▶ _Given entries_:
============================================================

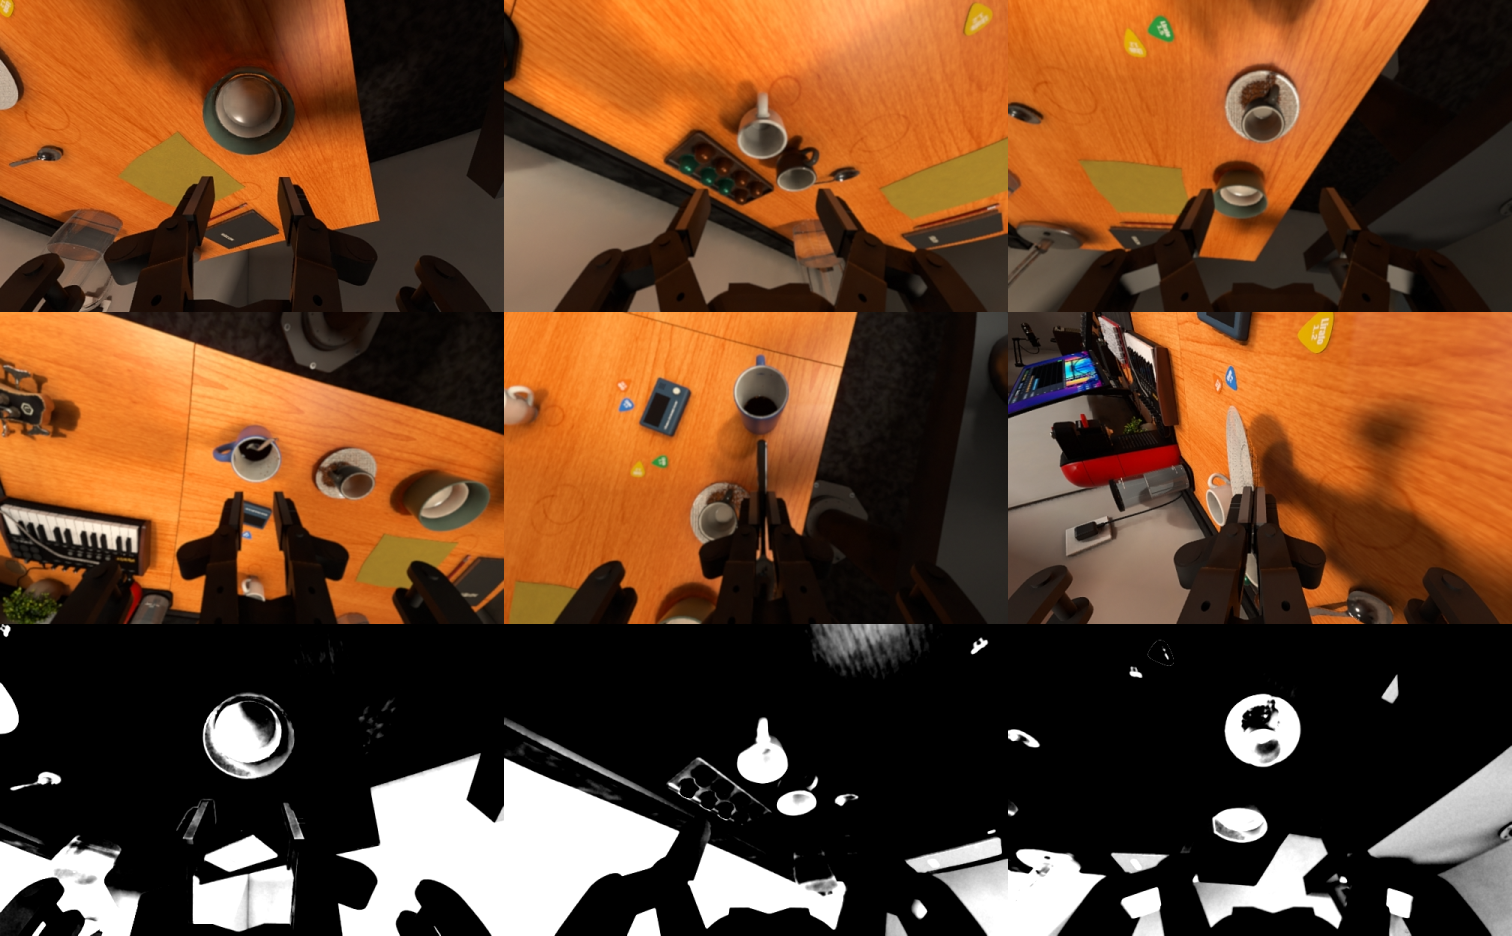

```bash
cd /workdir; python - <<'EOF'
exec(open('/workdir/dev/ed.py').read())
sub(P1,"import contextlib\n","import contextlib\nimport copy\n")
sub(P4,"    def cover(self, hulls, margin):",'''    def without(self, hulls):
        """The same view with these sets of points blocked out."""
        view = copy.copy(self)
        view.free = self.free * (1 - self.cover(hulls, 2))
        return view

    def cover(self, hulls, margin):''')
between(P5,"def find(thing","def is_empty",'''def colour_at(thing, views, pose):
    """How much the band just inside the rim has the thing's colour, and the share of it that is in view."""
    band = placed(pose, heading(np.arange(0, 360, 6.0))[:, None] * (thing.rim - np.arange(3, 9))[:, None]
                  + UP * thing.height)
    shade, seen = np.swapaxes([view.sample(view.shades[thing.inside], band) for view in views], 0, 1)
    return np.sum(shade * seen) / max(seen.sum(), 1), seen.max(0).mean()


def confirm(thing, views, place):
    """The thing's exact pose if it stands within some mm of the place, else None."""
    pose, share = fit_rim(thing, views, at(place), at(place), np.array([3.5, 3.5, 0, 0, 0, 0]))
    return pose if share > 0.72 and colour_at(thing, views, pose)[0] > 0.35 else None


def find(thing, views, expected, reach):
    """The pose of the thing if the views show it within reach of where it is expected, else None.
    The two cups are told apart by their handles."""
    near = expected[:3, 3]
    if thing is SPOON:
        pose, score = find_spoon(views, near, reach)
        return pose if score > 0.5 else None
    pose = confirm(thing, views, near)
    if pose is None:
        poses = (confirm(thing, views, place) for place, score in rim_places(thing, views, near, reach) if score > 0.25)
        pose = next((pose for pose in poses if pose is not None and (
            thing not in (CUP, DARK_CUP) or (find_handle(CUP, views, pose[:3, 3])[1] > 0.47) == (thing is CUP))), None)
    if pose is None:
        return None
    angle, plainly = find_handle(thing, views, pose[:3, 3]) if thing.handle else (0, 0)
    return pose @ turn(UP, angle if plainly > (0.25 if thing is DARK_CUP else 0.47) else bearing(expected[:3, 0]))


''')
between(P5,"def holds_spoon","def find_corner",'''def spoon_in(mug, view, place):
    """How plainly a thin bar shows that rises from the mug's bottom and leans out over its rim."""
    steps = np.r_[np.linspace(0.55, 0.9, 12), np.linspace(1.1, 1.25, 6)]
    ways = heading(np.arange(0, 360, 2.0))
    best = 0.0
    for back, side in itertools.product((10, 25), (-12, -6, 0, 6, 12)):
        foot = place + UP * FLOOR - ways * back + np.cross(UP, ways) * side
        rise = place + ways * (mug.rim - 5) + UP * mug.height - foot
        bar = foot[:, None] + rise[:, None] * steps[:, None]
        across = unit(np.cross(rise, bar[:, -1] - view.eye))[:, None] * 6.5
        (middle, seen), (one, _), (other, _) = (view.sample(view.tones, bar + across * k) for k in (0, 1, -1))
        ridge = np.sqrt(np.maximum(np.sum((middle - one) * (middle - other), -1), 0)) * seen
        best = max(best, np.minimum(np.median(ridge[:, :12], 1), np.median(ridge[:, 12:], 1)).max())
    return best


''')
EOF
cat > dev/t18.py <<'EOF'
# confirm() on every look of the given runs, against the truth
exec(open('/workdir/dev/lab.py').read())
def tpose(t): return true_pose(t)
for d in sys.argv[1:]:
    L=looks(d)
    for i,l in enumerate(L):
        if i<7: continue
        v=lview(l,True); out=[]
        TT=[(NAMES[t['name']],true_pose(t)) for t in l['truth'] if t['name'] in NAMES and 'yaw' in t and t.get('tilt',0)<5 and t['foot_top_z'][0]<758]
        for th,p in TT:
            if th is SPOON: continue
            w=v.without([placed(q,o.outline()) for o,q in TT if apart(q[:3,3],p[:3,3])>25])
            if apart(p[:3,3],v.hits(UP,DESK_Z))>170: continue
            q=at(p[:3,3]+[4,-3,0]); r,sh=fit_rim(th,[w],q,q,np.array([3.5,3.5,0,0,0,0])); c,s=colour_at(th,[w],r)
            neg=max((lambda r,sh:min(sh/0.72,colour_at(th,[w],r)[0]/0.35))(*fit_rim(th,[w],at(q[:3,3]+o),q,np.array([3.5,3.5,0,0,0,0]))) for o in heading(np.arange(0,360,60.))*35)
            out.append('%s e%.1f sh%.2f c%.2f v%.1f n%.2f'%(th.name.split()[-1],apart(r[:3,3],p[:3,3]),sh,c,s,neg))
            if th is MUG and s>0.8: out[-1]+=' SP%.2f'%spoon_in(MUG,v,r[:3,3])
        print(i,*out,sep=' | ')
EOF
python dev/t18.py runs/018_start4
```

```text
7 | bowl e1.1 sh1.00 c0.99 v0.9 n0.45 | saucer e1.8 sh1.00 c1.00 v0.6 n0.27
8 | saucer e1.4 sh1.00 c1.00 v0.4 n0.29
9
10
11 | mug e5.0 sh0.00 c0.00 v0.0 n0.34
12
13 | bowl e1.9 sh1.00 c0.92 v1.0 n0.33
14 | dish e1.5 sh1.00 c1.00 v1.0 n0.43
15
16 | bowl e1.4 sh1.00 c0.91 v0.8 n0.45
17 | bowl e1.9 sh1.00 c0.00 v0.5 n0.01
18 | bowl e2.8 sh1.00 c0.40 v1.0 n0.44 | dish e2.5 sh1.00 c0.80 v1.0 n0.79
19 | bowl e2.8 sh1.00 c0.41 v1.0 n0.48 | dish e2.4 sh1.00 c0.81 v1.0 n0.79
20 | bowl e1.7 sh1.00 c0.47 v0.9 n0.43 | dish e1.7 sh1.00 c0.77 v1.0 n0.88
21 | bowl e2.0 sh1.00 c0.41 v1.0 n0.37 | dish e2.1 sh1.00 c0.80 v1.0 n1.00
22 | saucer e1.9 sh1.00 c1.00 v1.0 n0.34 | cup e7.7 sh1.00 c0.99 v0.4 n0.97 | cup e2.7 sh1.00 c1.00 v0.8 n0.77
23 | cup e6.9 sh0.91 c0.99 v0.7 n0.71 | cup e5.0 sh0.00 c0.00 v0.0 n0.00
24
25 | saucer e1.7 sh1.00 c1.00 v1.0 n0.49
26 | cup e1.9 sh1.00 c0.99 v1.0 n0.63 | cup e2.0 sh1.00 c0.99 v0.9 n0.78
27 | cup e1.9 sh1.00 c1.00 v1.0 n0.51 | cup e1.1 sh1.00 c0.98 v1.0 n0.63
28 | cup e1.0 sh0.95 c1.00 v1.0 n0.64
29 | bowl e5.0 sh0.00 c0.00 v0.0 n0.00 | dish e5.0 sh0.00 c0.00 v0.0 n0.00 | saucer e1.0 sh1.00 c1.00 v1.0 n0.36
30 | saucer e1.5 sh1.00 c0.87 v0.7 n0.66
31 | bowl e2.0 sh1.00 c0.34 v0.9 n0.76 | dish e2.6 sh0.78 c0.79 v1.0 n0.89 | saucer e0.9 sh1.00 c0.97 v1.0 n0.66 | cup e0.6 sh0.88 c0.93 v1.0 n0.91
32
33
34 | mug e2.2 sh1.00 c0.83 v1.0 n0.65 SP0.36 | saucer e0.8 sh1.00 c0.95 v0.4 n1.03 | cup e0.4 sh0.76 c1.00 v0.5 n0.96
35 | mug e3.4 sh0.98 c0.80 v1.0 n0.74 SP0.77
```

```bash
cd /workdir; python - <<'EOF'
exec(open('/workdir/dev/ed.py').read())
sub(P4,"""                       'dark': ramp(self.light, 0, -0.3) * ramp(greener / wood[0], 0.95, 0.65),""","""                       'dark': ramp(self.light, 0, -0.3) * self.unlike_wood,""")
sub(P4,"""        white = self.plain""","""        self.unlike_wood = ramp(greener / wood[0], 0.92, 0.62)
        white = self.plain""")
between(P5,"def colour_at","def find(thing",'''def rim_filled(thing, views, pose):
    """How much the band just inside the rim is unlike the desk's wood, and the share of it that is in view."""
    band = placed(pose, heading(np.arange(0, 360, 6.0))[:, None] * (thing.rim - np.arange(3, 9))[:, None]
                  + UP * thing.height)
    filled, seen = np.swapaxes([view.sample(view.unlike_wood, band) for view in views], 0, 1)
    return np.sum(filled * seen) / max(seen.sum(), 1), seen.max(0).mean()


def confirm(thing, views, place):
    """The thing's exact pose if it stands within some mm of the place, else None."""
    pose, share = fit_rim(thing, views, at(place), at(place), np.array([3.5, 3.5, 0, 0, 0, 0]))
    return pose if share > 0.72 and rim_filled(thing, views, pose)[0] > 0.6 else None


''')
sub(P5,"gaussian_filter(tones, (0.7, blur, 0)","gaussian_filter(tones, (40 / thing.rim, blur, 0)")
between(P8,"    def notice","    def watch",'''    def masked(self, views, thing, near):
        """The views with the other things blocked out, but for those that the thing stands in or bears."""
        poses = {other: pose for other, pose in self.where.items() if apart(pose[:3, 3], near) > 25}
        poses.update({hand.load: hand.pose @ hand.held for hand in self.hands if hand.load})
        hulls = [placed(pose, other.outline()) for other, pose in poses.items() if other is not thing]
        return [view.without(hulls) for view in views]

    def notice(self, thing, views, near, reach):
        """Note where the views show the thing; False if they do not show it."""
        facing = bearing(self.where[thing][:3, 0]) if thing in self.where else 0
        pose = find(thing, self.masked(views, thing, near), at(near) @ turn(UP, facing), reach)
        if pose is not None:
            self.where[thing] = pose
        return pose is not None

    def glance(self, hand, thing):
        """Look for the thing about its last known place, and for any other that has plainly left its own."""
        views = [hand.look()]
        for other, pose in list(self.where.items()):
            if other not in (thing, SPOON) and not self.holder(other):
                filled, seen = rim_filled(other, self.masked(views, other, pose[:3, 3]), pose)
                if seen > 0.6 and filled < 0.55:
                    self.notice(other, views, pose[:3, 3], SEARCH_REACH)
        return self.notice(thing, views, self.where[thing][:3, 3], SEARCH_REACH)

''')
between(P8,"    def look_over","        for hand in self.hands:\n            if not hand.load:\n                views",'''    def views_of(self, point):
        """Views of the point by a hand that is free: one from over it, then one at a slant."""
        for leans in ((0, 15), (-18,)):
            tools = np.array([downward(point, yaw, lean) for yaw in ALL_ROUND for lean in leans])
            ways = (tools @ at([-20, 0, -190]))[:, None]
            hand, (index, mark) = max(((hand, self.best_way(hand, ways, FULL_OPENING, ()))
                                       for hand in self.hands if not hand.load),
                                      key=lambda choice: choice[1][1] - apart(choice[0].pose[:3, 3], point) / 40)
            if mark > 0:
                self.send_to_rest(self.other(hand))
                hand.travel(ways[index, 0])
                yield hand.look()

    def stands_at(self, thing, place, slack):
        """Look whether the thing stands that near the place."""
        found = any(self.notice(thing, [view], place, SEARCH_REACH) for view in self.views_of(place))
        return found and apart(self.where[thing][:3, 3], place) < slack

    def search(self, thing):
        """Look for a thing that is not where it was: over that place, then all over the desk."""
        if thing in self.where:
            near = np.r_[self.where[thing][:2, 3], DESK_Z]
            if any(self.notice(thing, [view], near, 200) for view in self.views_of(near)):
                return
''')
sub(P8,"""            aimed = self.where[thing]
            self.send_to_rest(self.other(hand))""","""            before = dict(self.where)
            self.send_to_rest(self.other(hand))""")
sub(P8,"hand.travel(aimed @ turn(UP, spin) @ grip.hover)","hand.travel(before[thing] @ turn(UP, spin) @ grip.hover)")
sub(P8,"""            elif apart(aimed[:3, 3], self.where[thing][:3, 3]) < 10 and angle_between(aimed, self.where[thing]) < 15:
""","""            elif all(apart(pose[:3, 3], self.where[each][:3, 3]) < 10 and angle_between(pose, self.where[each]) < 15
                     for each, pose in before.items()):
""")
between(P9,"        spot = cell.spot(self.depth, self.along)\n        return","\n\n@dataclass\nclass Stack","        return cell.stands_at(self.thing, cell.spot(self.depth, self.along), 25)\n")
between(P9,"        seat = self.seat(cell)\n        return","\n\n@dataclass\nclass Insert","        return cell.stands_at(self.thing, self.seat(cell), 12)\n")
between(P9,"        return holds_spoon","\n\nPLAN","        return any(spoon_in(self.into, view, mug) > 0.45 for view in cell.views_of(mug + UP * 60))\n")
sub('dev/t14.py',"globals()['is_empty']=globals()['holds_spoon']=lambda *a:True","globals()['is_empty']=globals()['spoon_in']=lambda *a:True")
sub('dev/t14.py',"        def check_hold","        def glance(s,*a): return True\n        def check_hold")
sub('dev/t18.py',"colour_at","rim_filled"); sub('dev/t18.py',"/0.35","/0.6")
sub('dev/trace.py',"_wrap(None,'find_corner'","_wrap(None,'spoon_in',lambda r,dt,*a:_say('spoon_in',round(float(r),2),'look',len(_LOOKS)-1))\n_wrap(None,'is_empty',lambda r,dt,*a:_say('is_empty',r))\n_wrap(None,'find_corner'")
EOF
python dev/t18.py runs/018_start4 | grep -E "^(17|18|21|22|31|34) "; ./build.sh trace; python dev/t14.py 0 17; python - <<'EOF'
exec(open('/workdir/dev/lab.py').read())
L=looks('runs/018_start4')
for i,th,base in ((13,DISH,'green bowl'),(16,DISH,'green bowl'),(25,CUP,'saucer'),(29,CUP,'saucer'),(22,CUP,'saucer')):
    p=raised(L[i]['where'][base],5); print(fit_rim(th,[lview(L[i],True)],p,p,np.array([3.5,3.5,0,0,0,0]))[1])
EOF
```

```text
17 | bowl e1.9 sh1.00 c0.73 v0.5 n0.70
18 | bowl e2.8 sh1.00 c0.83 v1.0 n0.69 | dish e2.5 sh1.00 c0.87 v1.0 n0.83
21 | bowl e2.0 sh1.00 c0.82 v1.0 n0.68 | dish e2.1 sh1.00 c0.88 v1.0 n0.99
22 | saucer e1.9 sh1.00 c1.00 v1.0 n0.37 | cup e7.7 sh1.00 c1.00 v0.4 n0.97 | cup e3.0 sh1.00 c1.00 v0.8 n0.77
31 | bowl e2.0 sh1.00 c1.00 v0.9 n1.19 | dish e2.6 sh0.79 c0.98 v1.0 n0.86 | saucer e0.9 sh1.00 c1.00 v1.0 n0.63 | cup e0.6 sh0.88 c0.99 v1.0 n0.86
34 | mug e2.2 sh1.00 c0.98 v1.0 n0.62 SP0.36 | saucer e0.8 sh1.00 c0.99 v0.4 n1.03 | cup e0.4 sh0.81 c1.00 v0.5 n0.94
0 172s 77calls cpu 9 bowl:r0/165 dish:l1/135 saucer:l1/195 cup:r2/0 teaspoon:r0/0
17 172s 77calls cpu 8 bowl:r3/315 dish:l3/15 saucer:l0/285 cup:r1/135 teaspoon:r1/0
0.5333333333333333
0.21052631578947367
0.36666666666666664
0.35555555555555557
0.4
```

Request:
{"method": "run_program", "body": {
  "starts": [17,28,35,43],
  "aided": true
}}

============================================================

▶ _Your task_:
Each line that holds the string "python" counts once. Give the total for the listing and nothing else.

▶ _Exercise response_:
4